Mise en valeur coloniale et « travail forcé »
Mise en valeur coloniale et « travail forcé »
18.09.2017 Notes du passé

Après la guerre des journaux entre les partisans du gouverneur général Augagneur et ceux de son successeur Picquié (1910-1914) concernant la construction de la ligne ferroviaire Tananarive-Antsirabe (TA) et au bout de la grande lenteur des études et des procédures administratives, la construction de ce chemin de fer est enfin acceptée (lire précédente note). Elle se fait en quatre tronçons : Soanierana-Behenjy (36km), Behenjy-Ambatolampy (26,4km), Ambatolampy-Ilempona (35,8km) et Ilempona-Antsirabe (55,3km).
D’après Jean Fremigacci, trois procédures sont mises en œuvre simultanément pour la mise en œuvre du projet : l’administration s’engage à fournir les matériaux aux entrepreneurs qui doivent faire l’objet d’appels d’offres ; des concours spéciaux sont prévus pour les ouvrages d’art, ponts et viaducs ; et pour les travaux de terrassement et de maçonnerie, le TA est divisé en quinze lots. Mais le népotisme, et non des arguments techniques, dicte le choix des entreprises adjudicataires (Ottino, Dussol, Bernard, Lasnier, Thorez, Gaillard).
«En 1920, l’inspecteur des Colonies examine le problème de l’exclusion, depuis 1907, des indigènes des marchés publics », sans pourtant pouvoir réparer cette iniquité. En 1922, une deuxième mission relève la persistance de l’abus en constatant que « ceci a pour but de protéger les petits tâcherons citoyens français, mais se révèle onéreux pour le budget local ».
En outre, avec la fin de la guerre et à cause des circonstances, le mot d’ordre est désormais de pousser au maximum la mise en valeur des colonies pour « venir en aide à la Métropole exsangue ». En ce qui concerne la Grande ile, on souligne l’importance d’une « exécution aussi intensive que possible des travaux publics destinés à mettre pleinement en valeur notre domaine colonial et à lui permettre de fournir à la Métropole les matières premières qu’elle est obligée d’acquérir à l’étranger ».
Le gouverneur général p.i. Guyon (juillet 1919-juillet 1920) fait activer les travaux en revenant aux méthodes inflexibles de Galliéni. Pourtant, si la conjoncture économique de 1919-1920 montre à quel point la TA est nécessaire, la construction n’a jamais présenté autant de difficultés. « L’économie du Vakinankaratra est en pleine reprise et le mouvement commercial à Antsirabe prend une extension tout à fait remarquable. »
En 1919, l’administration utilise la « persuasion active » pour alimenter les chantiers en travailleurs.
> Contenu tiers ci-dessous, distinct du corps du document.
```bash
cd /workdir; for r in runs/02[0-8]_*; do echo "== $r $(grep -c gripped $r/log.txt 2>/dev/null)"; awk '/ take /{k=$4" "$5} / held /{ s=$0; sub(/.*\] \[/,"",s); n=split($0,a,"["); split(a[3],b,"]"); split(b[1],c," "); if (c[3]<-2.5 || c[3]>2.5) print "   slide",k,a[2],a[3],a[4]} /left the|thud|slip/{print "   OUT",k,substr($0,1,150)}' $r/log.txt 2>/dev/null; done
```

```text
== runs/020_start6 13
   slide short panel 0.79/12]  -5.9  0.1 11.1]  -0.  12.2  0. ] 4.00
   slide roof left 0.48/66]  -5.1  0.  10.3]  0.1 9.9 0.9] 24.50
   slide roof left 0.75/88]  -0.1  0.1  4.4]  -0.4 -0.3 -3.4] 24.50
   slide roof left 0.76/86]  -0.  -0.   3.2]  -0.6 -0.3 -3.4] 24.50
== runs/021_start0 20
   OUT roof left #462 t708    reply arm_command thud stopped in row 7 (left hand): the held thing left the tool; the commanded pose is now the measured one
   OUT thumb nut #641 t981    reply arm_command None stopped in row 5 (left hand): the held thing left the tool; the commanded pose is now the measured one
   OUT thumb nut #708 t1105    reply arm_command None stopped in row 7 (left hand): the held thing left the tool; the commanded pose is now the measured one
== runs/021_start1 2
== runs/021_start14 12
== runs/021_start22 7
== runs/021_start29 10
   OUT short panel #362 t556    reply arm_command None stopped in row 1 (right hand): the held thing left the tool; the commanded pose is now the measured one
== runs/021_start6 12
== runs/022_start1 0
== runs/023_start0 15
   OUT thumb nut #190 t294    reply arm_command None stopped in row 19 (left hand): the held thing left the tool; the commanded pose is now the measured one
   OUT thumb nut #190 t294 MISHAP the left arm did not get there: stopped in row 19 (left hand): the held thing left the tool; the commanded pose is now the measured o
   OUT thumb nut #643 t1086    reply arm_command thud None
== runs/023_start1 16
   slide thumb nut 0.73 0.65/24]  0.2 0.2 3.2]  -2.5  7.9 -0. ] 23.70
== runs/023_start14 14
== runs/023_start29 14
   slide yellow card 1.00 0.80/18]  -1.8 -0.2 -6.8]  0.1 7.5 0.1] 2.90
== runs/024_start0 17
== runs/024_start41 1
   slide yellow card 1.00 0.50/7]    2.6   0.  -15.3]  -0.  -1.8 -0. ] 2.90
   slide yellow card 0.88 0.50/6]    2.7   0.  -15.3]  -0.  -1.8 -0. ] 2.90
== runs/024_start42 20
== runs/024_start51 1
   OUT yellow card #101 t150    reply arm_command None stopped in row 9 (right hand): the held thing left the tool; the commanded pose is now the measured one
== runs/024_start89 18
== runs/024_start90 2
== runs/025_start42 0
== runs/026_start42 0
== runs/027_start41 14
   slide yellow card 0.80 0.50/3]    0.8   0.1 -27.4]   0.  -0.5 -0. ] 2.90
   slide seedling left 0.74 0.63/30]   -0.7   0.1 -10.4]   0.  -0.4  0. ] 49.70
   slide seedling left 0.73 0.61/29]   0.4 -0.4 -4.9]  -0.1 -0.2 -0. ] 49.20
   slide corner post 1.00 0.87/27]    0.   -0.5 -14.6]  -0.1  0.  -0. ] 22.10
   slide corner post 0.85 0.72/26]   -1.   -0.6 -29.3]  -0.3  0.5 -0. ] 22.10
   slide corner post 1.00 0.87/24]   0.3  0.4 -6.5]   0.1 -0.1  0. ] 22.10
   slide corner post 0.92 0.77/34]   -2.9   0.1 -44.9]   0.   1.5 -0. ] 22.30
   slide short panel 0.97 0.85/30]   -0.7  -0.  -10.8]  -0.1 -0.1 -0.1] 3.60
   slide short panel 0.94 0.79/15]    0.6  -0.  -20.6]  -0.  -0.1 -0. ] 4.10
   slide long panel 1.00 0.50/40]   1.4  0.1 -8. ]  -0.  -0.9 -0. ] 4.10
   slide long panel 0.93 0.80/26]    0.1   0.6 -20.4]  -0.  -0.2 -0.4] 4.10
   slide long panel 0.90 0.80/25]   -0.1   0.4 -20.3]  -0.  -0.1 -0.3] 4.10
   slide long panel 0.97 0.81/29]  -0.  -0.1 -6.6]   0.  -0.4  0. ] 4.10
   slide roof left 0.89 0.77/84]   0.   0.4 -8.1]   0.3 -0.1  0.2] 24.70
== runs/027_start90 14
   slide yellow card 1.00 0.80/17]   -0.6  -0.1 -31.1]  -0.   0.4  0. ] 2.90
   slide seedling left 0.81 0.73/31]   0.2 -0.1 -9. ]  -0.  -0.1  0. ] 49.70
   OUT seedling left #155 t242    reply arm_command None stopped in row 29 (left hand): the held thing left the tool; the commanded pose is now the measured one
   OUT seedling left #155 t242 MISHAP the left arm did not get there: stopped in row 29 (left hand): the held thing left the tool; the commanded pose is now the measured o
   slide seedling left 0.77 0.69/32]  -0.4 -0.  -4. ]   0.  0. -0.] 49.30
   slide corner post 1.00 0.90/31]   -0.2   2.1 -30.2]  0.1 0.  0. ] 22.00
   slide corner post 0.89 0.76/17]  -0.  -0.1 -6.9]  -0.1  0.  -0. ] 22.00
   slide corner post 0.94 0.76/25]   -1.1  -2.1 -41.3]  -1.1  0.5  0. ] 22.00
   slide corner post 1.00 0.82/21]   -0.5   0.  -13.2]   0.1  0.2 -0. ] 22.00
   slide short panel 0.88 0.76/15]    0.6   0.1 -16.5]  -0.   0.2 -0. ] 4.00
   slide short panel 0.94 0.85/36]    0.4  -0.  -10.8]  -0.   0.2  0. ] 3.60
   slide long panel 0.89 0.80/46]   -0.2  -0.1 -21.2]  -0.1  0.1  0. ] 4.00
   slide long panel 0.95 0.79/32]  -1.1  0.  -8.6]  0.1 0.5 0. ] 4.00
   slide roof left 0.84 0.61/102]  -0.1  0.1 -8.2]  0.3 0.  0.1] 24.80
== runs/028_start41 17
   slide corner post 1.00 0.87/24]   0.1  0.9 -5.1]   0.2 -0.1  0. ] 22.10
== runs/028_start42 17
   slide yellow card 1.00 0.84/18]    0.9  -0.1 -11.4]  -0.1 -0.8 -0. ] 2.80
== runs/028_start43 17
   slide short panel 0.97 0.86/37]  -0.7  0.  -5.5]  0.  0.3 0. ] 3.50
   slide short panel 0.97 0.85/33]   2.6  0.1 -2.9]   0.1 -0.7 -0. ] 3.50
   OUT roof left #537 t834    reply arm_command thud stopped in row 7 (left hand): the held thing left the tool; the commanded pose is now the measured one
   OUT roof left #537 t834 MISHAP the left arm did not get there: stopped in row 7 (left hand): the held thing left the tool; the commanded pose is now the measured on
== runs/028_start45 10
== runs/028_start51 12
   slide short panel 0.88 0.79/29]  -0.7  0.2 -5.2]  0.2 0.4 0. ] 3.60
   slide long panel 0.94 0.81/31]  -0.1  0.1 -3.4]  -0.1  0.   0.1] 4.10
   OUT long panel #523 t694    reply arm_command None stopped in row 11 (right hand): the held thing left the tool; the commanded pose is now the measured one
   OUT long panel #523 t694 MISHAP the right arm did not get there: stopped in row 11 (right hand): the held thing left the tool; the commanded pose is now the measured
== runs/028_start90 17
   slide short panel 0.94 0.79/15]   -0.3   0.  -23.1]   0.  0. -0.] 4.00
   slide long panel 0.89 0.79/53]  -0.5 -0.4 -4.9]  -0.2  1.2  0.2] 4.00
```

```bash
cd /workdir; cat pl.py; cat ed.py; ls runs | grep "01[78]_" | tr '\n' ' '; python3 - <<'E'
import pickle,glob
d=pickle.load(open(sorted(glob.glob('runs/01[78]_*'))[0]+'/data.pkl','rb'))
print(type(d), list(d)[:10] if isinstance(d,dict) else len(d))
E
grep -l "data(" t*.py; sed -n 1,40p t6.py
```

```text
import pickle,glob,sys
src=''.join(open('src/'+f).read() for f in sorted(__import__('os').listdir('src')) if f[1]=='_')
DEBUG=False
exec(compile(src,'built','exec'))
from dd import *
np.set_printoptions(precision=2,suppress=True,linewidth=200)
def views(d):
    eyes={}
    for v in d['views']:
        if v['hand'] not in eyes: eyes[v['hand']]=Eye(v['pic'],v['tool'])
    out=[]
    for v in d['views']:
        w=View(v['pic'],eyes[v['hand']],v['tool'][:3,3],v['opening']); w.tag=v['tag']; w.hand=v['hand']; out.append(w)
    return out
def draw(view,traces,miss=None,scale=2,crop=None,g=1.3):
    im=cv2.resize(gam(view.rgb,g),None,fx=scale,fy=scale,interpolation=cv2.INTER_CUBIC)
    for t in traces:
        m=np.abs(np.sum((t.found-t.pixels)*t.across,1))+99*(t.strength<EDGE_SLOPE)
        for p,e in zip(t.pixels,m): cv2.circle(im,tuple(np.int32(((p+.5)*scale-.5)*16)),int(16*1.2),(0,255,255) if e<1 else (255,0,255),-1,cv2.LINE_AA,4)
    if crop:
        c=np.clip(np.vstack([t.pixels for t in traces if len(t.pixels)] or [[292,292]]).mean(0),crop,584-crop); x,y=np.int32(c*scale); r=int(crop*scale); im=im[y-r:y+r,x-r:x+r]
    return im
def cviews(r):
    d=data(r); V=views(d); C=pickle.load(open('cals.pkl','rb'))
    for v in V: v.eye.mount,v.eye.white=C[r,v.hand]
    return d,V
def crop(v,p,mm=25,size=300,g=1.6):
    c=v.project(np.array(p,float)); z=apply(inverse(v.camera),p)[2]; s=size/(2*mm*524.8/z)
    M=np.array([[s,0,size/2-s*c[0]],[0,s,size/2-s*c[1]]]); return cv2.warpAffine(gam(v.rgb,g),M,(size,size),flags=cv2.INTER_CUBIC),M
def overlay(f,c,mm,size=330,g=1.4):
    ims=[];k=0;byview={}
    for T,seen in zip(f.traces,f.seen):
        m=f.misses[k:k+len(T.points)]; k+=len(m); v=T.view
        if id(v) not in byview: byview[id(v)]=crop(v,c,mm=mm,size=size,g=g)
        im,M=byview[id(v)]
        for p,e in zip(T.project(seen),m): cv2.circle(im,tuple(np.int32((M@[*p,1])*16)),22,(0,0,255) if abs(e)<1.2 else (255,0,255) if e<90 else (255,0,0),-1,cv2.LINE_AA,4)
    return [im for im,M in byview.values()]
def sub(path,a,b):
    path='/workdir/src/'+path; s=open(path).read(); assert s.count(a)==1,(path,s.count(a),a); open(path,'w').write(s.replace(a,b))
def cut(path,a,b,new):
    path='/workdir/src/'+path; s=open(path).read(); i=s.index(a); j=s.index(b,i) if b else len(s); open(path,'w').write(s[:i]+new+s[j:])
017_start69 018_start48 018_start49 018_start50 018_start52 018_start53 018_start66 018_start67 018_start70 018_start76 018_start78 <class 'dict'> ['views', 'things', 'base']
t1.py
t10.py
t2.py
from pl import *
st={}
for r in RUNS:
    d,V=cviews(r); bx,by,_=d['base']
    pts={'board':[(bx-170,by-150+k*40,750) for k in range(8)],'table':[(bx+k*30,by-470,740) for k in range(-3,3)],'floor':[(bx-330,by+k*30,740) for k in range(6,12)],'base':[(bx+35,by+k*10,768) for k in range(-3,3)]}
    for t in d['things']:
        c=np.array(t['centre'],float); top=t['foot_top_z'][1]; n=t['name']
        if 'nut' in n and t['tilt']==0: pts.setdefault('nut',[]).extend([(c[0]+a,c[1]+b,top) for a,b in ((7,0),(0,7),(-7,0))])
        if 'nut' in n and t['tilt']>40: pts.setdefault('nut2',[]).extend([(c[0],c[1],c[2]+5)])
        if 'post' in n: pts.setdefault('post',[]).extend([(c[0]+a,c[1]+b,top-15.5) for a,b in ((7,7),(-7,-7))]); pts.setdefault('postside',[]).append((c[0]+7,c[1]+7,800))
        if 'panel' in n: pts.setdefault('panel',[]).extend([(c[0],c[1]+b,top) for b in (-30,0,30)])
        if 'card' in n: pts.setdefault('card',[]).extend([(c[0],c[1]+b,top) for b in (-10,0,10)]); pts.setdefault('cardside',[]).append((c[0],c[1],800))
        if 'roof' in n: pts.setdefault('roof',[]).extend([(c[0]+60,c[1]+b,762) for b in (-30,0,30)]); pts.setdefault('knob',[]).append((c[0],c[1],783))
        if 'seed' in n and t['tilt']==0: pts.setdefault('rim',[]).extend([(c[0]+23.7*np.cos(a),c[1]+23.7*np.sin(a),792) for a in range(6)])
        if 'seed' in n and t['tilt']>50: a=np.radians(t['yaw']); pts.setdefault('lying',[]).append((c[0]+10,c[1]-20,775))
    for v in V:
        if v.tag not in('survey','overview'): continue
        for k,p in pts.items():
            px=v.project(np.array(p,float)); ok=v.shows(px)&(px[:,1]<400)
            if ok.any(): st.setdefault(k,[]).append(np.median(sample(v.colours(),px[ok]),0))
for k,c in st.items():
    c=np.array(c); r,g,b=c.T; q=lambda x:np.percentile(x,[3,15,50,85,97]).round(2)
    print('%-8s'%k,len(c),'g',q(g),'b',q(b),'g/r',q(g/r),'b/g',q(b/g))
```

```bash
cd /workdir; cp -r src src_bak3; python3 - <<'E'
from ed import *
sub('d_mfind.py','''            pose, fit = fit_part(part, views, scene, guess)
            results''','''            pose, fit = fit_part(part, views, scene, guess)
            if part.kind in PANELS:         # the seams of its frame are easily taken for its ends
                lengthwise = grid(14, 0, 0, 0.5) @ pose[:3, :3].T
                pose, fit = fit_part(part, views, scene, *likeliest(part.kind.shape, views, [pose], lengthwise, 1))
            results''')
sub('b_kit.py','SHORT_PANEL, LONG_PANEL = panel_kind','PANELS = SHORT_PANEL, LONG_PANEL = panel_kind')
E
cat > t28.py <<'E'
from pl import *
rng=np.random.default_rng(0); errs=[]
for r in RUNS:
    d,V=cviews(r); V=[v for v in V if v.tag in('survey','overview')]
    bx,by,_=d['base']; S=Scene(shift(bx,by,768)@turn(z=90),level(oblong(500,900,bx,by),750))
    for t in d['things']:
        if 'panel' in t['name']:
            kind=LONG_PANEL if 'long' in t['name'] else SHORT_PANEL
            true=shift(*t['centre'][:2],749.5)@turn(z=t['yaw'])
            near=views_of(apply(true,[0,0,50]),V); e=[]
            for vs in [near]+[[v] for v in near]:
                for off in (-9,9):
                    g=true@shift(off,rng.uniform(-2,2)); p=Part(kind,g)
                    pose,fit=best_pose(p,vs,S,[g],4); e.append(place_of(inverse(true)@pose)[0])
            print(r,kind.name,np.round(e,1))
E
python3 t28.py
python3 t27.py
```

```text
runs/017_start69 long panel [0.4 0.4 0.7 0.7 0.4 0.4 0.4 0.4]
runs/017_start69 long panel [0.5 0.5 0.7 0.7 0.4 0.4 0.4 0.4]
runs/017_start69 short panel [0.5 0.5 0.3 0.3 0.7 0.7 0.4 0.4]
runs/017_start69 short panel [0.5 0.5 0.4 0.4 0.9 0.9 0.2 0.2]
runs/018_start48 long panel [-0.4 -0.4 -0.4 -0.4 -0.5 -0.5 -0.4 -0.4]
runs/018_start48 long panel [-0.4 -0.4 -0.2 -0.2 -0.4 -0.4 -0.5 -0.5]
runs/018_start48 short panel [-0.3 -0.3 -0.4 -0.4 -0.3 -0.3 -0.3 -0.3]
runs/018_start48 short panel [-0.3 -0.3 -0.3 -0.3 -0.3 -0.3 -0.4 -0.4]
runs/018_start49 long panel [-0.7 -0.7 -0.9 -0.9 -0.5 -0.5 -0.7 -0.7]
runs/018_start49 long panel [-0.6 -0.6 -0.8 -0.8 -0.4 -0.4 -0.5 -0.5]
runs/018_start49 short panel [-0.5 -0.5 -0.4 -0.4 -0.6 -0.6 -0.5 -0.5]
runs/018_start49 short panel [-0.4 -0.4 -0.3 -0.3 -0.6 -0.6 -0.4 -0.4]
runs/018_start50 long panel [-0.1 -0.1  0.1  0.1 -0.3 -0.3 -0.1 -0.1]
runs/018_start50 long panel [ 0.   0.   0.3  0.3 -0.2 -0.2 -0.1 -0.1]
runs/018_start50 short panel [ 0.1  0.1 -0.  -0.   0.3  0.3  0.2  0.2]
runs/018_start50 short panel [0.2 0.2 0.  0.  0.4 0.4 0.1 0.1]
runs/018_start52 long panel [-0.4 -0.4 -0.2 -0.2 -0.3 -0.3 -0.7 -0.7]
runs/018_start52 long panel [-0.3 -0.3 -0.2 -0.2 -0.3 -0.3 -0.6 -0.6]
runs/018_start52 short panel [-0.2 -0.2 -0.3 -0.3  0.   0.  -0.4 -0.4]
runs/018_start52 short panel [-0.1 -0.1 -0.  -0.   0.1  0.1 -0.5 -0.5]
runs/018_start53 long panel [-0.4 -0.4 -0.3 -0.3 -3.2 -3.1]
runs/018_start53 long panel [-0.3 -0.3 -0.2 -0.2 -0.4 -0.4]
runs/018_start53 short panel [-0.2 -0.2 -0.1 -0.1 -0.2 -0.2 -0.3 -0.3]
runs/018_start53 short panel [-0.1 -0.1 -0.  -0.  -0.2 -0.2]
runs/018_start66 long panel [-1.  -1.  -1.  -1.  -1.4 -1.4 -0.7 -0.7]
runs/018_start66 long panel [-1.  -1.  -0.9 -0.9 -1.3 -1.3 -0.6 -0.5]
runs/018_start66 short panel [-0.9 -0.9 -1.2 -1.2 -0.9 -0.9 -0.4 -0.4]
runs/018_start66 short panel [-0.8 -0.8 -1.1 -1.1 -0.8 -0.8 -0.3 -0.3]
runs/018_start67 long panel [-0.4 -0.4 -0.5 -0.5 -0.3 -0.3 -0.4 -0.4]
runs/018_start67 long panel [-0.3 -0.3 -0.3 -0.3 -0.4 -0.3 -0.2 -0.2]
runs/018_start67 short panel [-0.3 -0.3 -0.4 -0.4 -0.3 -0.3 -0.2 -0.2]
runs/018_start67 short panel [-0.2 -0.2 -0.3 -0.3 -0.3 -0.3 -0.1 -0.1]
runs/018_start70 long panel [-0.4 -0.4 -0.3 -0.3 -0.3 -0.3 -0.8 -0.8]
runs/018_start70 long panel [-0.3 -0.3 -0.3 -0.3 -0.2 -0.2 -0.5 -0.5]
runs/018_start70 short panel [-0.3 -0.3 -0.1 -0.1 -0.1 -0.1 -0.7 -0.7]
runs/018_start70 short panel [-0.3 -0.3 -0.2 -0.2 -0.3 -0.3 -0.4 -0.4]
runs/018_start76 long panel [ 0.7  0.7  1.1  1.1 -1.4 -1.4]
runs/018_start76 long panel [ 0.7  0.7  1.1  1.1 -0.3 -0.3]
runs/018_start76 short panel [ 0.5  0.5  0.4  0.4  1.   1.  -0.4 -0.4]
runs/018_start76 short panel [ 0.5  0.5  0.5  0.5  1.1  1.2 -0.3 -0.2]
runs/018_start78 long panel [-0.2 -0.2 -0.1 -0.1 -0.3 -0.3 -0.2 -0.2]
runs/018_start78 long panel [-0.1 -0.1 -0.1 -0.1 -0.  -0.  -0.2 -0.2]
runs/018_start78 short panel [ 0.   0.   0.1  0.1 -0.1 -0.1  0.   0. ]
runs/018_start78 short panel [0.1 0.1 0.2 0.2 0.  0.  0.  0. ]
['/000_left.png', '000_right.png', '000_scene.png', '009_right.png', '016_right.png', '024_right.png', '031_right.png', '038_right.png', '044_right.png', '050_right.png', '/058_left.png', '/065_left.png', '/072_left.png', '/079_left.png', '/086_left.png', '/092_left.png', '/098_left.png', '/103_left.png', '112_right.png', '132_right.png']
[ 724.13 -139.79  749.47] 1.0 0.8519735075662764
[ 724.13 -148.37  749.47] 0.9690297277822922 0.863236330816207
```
Une méthode radicale est lancée : le « Telopolo andro » ou corvée rémunérée de trente jours qui remonte à l’arrêté du 7 avril 1916 au profit des exploitants de graphite. Si, à Moramanga, pour la construction de la ligne Moramanga-lac Alaotra, le texte est appliqué entre 1917 et 1920, dans le Vakinankaratra, la corvée de trente jours semble dater du 1er semestre 1919.
Le pasteur Parrot cite le cas de nombreux « indigènes » des régions d’Antsirabe et de Betafo, d’abord réquisitionnés en mai-juin 1919 comme porteurs pour deux voyages, de Betafo à Miandrivazo ; puis expédiés sur les chantiers de route et de reboisement sur le domaine forestier du chemin de fer. Il ajoute : « Ces corvées terminées- les trente jours semblant durer de quarante à soixante jours- et au moment où les cultivateurs se préparaient à labourer leurs rizières, un grand nombre d’entre eux furent expédiés aux chantiers de chemin de fer où la plupart restèrent soixante à quatre vingt jours. »
Et selon Jean Fremigacci, beaucoup de paysans auraient fait ainsi cent cinquante jours de corvée en 1919 pour des salaires dérisoires. Car, après la meurtrière épidémie de grippe espagnole qui entraine la désertion et la désorganisation des chantiers de la TA jusqu’en septembre 1919, les travaux sont poussés avec énergie. Le chef de la province du Vakinankaratra, Bensch, qui ambitionne de passer gouverneur, possède « une certaine expérience de la tâche de négrier » qu’il a assumée en tant qu’intérimaire à Fenoarivo-atsinanana en 1903-1904. Au début de 1920, il admet avoir fourni à l’administration et aux colons plus de 1500 hommes par mois. Guyon décide alors de faire appel aux provinces voisines de l’Itasy et d’Ambositra, soit un contingent de deux cents manœuvres pour un lot difficile à terminer. Tous ces recrutements se font sous la contrainte, et souvent, les chefs de circonscription doivent défendre les intérêts de leurs administrés.